The private detective’s office was between a barbecue place and a manicure-pedicure place. There was no sign on the tattered green awning above it. The door said only

SUITE 12D

no name, and the glass was soaped so you couldn’t see inside, as was the glass in the windows to the left and right of the door. Simon pushed his way inside.

A blonde woman – maybe twenty-five – sat behind a gray metal desk facing the door. A cone of incense burned on a metal plate on top of a waist-high bookshelf to her right and beneath the scent of incense there was an odd vinegar smell. Behind her head was a very bad painting of Santa Monica Pier, the Ferris wheel shaped like a deflated basketball. Her eyelids were painted blue, eyebrows plucked thin and then penciled back on again, lips the color of raw meat. Her fingernails were green but the polish was chipped off the top and the nails had grown half in new since the last time they were painted. There was a white scar that puffed out like foam on her chin. It was shaped like a check mark. There was a laptop computer on the desk, but she was typing out a form on a metallic-blue Remington Letter-Riter typewriter as the rusted bell above the door gave its choked impersonation of a ring. Then she looked up from what she was doing.

‘Can I help you?’

‘I need to see Posniak.’

‘He’s not in at the moment. I’d be happy to take a message.’

‘His car’s here.’

She made a tight-lipped pinch-nosed face – like she had just smelled something unpleasant, Simon perhaps – and then, after a pause, said, ‘But he’s stepped out.’

‘Well, if he’s on foot he’s not far. I’ll wait.’

She sighed.

‘What did you say your name was?’

‘I didn’t.’

She gave him a deadpan, and then said, ‘What is it?’

Simon hesitated, wondering what he should say, and decided on, ‘Jeremy Shackleford.’

‘Just a second.’

She picked up the phone and put it to her ear, whispered, cupping her hand over her mouth, looking at Simon with her hazel eyes. She hung up the phone.

‘I’m so sorry,’ she said. ‘He’s not available at the moment. But he’d be happy to schedule an appointment to talk about—’

‘He’s available.’

Simon walked to the door in the left wall and grabbed the knob, figuring it’d be locked and he’d have to push it in. He just hoped the thing was set loose in its frame and it wouldn’t be difficult. Instead the door swung right open and Simon stepped into the office and slammed the door on the protesting secretary, who didn’t get out more than ‘Hey wait a—’ before the swinging slab of wood silenced her. The smell of vinegar was much stronger in here, and beneath it a strange chemical stench that Simon couldn’t place.

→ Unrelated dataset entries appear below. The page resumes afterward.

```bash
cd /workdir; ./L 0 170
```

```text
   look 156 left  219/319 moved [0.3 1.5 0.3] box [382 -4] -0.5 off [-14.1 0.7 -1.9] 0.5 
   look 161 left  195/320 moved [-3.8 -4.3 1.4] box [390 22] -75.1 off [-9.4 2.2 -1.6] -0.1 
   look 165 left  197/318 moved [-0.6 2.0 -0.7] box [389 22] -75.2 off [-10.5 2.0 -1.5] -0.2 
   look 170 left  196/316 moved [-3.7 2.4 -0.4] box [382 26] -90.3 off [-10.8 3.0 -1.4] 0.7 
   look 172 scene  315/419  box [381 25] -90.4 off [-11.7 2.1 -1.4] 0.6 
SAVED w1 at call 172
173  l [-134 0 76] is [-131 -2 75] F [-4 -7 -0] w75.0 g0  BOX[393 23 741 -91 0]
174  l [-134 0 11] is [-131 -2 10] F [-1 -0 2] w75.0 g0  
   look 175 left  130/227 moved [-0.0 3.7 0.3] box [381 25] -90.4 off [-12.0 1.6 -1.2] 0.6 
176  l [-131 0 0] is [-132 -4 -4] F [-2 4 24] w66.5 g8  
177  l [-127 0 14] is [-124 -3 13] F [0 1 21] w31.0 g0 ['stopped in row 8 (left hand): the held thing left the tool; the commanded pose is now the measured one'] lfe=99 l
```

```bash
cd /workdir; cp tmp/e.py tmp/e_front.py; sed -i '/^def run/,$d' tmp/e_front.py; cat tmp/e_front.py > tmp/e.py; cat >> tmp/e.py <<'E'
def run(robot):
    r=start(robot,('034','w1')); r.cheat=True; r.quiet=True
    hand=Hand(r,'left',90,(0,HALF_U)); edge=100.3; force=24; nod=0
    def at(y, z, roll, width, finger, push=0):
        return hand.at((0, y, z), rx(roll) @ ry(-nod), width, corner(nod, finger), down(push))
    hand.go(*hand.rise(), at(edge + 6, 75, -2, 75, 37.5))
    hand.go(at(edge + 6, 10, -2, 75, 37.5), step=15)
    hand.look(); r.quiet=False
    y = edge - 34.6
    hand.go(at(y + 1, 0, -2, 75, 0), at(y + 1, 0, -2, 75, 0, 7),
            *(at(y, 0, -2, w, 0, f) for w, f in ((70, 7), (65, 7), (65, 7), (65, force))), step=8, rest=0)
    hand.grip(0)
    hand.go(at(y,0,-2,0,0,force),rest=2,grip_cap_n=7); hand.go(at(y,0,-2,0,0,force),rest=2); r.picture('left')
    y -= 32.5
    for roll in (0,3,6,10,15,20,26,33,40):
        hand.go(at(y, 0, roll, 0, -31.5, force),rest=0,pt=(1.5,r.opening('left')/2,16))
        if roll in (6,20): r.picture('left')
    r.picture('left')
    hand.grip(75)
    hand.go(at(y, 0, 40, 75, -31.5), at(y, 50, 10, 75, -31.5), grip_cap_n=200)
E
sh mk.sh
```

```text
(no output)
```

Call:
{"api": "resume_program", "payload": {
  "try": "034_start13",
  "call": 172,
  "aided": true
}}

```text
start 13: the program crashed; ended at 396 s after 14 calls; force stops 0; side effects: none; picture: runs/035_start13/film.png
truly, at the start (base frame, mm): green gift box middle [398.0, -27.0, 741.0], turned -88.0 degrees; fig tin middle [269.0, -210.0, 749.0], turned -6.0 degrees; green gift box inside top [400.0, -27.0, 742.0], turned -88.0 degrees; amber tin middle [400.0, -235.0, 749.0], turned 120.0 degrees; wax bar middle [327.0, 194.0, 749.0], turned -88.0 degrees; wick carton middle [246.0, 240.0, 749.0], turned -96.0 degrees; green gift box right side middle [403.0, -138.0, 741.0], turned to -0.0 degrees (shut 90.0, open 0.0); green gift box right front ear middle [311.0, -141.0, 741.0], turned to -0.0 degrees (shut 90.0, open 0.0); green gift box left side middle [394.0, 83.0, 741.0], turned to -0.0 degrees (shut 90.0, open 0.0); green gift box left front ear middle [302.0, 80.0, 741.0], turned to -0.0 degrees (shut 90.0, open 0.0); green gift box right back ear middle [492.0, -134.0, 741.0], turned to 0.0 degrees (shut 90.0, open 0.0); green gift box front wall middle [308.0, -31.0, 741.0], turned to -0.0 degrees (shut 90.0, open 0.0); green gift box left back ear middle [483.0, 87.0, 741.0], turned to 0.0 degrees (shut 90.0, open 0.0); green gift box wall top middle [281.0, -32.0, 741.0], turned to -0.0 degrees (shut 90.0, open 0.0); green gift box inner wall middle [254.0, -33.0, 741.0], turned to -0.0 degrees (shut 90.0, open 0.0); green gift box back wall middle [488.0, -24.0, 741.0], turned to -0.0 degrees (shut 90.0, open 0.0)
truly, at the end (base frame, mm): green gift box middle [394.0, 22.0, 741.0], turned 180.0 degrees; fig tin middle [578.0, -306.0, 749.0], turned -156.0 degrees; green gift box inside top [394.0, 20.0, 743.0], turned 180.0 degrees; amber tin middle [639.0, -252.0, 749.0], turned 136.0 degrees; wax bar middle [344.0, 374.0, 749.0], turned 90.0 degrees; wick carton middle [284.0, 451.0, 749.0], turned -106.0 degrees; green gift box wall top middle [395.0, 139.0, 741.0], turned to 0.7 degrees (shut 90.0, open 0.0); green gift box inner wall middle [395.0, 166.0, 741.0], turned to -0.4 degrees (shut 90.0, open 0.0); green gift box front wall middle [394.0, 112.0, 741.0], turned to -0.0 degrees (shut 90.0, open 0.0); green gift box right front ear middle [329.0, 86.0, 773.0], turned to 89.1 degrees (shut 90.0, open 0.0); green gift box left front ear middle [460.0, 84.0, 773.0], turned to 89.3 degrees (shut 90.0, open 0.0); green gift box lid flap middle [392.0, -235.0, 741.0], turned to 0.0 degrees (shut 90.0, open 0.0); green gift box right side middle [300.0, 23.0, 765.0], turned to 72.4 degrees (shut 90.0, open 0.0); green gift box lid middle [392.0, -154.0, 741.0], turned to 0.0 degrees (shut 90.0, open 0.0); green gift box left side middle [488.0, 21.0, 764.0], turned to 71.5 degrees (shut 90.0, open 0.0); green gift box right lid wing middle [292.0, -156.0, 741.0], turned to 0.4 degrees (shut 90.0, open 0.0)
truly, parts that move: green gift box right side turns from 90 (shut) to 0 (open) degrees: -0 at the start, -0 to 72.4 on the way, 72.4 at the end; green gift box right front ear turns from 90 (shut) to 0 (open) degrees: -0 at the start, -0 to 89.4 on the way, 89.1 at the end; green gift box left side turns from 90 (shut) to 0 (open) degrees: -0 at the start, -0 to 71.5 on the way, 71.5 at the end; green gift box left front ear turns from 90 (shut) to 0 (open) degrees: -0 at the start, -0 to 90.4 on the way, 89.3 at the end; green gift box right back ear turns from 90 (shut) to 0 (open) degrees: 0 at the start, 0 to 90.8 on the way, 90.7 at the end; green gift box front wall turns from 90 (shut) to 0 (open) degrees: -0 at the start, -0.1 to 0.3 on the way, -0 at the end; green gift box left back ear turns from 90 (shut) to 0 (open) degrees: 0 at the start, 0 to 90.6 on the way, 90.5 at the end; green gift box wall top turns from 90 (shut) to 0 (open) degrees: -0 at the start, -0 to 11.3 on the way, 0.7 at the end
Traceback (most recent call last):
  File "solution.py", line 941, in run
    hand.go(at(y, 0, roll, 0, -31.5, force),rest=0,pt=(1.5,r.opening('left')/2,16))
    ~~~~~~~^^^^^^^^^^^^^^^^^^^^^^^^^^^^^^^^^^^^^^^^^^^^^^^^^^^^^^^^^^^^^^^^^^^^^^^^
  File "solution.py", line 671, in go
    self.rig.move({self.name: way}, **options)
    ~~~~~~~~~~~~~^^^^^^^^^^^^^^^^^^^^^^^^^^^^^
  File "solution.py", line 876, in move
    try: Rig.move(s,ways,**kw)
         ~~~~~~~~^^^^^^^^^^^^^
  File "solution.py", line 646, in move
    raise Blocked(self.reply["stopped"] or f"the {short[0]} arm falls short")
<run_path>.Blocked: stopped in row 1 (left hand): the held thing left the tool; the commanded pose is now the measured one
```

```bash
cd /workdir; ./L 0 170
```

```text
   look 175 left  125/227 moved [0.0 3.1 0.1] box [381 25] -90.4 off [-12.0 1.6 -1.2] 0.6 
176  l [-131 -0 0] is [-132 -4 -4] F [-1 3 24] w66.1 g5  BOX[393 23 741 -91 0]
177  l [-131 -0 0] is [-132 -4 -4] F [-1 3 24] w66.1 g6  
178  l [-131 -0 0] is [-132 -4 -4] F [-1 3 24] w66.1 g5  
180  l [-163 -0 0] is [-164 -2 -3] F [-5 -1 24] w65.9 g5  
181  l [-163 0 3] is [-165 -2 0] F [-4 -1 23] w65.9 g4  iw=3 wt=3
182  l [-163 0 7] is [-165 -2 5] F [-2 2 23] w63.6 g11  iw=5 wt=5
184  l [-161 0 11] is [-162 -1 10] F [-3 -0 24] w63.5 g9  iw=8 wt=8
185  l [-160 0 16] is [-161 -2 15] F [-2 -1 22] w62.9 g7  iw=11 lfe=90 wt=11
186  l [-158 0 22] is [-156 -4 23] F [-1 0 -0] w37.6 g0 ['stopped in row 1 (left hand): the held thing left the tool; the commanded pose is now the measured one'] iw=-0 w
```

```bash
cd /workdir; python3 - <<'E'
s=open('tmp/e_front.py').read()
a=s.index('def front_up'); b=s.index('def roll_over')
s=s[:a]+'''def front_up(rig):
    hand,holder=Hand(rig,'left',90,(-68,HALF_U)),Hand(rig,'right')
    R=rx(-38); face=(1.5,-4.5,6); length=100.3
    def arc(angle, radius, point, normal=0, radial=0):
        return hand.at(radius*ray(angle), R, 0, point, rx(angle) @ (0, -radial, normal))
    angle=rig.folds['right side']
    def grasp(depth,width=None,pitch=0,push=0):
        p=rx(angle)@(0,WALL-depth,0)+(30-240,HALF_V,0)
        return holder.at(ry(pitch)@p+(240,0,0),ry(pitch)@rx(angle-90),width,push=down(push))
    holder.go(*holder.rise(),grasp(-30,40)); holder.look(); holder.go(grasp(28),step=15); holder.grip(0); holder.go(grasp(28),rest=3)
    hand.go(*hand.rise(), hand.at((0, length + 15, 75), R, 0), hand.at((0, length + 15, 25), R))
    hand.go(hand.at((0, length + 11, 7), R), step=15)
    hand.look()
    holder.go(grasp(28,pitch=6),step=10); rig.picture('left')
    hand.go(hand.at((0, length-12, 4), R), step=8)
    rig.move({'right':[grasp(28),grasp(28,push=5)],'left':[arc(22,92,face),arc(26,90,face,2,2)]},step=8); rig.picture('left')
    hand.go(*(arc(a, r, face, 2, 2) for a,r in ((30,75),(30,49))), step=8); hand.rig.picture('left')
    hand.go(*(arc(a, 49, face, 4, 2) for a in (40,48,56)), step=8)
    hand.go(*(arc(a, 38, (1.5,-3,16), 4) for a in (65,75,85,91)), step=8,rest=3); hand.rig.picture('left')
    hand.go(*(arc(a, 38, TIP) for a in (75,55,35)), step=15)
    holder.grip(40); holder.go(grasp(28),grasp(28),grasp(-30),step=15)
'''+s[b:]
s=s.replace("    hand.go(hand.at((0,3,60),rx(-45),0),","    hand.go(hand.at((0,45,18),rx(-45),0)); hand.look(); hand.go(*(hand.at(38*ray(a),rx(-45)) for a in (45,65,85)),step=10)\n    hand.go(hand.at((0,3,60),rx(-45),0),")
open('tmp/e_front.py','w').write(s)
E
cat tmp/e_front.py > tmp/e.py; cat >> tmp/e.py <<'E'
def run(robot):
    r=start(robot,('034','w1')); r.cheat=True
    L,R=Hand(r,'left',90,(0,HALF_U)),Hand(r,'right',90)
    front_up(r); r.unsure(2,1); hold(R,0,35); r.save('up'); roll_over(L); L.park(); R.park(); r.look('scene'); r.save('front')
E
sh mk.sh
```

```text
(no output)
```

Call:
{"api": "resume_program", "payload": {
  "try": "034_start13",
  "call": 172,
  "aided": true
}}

He locked the door behind him.

Adam Posniak was at his desk. A smoke-blackened spoon and a lighter and a small bag of brownish powder were on its surface. His coat was off and his left sleeve was rolled up and a rubber hose was wrapped around his bicep, one end gripped in his teeth and pulled tight. In his right hand was a syringe, his thumb on the plunger. The needle was still inches from the soft flesh on the inside of his elbow, which was dotted with scars and wounds like bad acne. One brown but blackening hole looked – to Simon’s untrained eye – like it might be infected. It was a mountain of red flesh topped with an oozing brown scab. In his eagerness Posniak had already begun pressing the plunger and a few drops splashed from the end of the needle and onto the pale flesh on the inside of his arm.

Posniak let the hose fall from his mouth and set the syringe on the desk. His pale face was covered in beads of sweat. He opened the top right drawer, and simply laid his hand in it. Simon guessed, but wasn’t certain, that the hand was resting upon a gun of some kind.